Consummatum Est

My book Idols of the Market has finally taken on physical form. An impression of the contents:

An extensive introduction, "Welcome to the Image Wars", sets the stakes for my analysis of the double legacy of the monotheistic discourse on idolatry, in religious fundamentalisms on the one hand and in modern and contemporary art and philosophy on the other; I argue that "secular" critical discourse should not give in to secularist reflexes, but acknowledge ist own monotheistic genealogy, and turn the critique of religion against its fundamentalist appropriation (the latter being itself a thoroughly modern détournement of religious tradition).

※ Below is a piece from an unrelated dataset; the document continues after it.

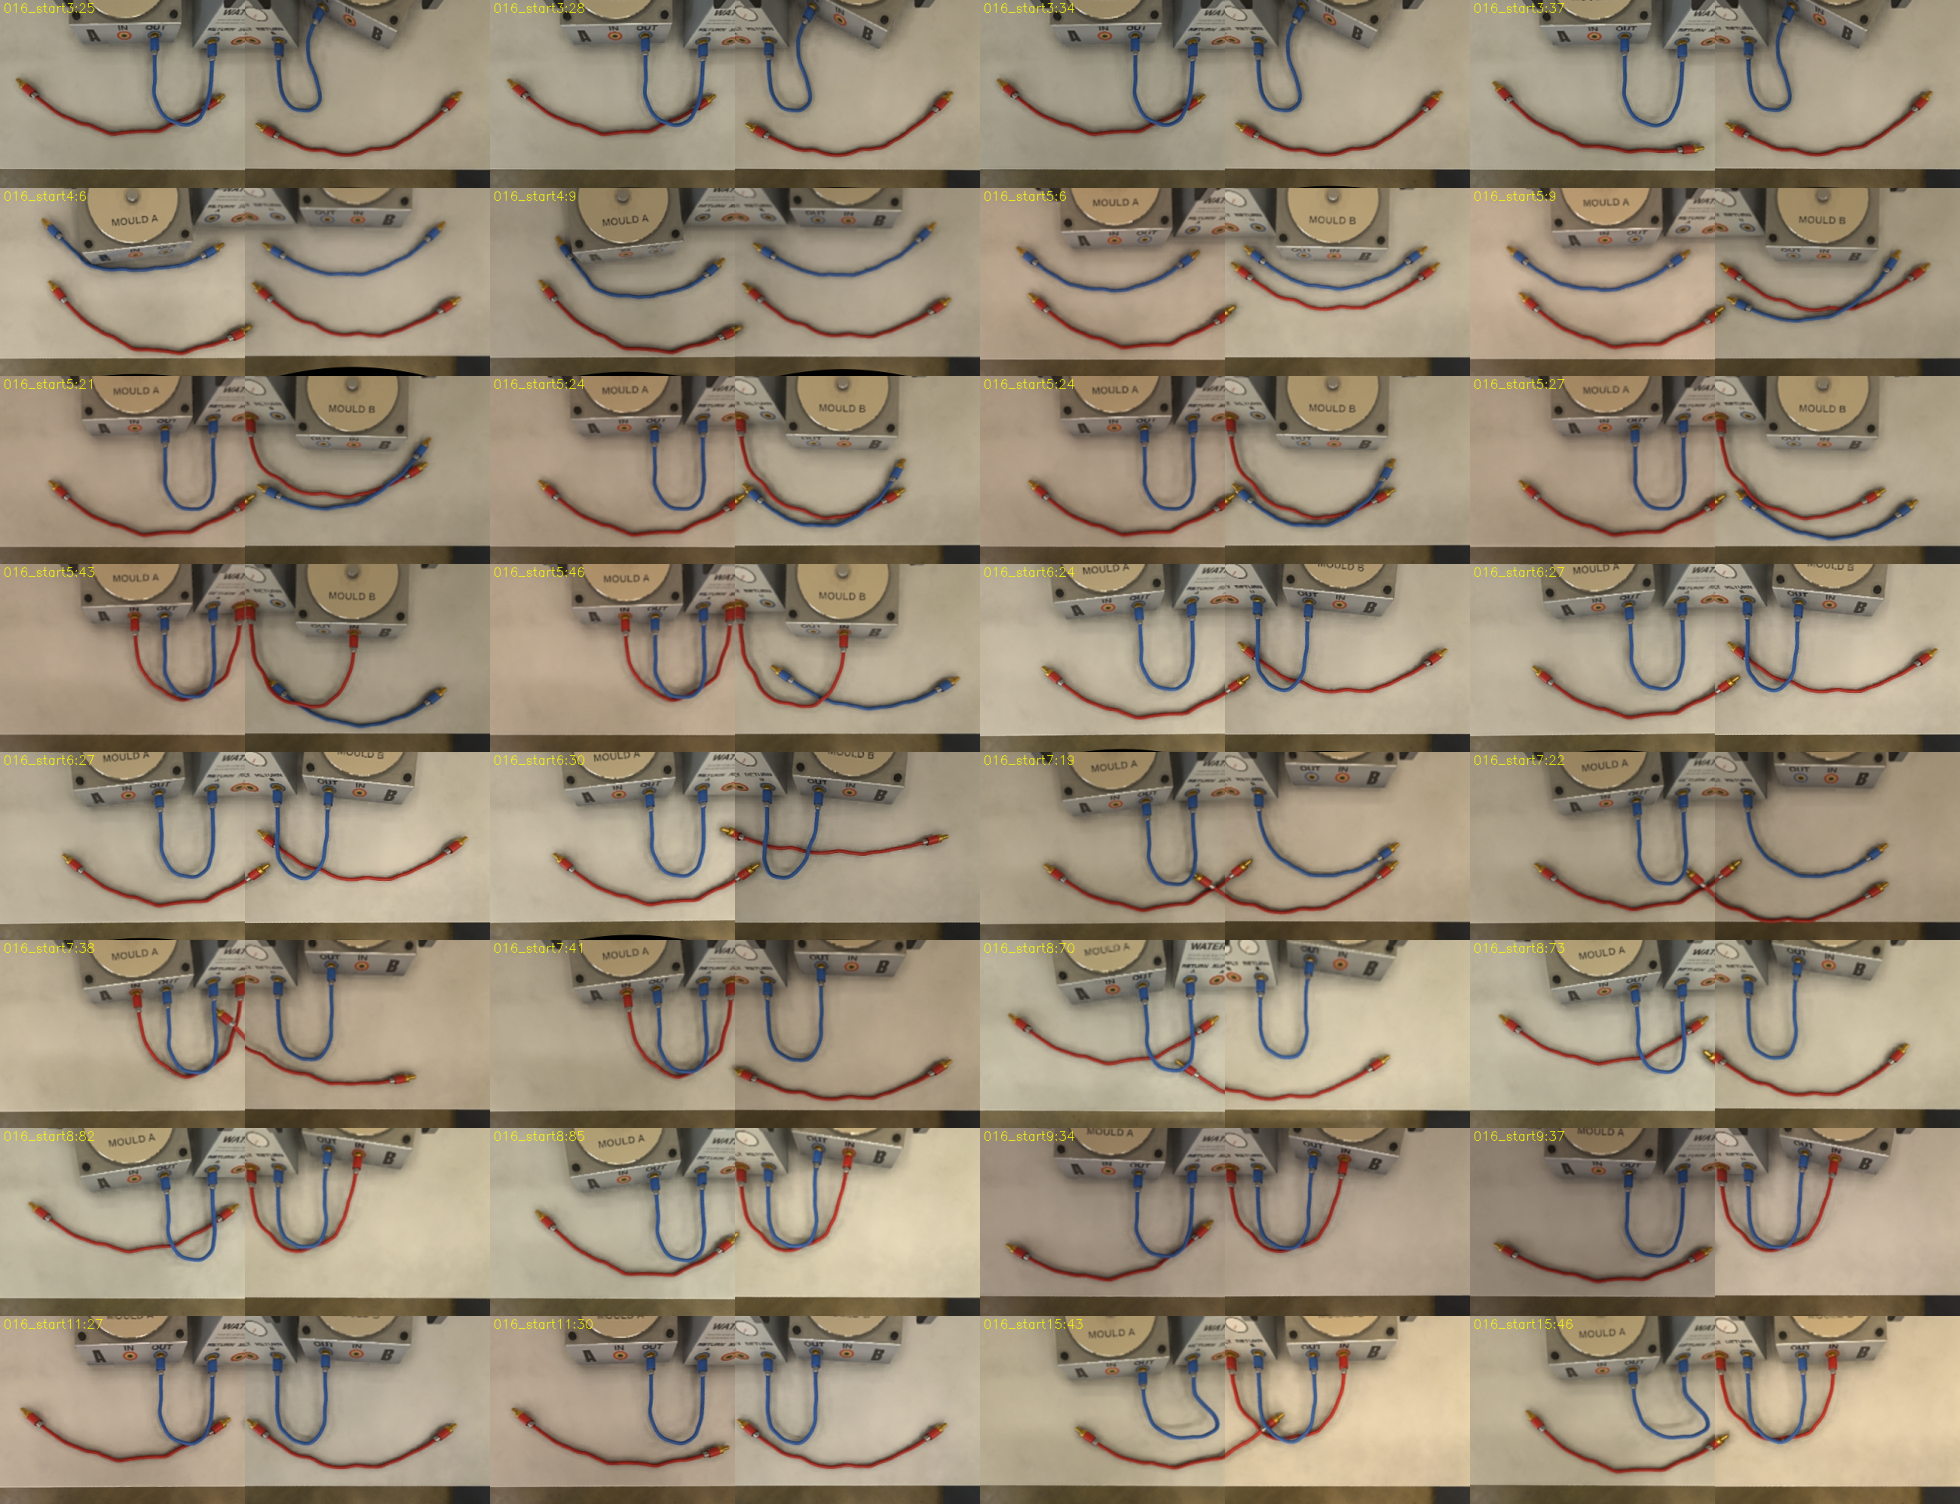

The first chapter, "Myths of Iconoclasm", continues this analysis with a discussion of various theoretical approaches to (and narratives of) iconoclasm in different contexts.

In chapter two, "From One Spectacle to Another", religious and leftist conceptualizations of the spectacle are scrutinized. The spectacle as a theater of commodities, of capital that has become image, leads to a discussion of the status of the material side of commodities, and of dematerialization, in chapter three - which is called "Atttending to Things (some more material than others)." The modern concept of fetishism, an offspring of the monotheistic notion of idolatry, is central to this part. Chapter four, "Living with Abstraction", argues that the increasingly "dematerialized" spectacle is marked by an increasing concretization of abstraction. Finally, the fifth chapter focuses on that abstract speck in the Western spectacle - the veil, associated with the Other that is Islam, seen by Hegel and many other writers as the religion of abstraction par excellence.

Idols of the Market will be for sale at the Venice Biennale bookstore, and soon elsewhere.

Amazon in Germany already lists it: http://www.amazon.de/Sven-Lutticken-Iconoclasm-Fundamentalist-Spectacle/dp/1933128267/ref=sr_1_8?ie=UTF8&s=books-intl-de&qid=1244462648&sr=8-8



A correction: Arriving a bit too late in the last volume of Guy Debord's correspondence (covering the years 1988-1994), I found out only now that the attribution of the phrase "Rome is no longer in Rome" in the English translation of Guy Debord's Comments on the Society of the Spectacle to Racine is incorrect; the phrase is by Corneille. Debord's remarks on the matter seem to have confused the translator, Malcolm Imrie. The phrase is the motto of my second chapter.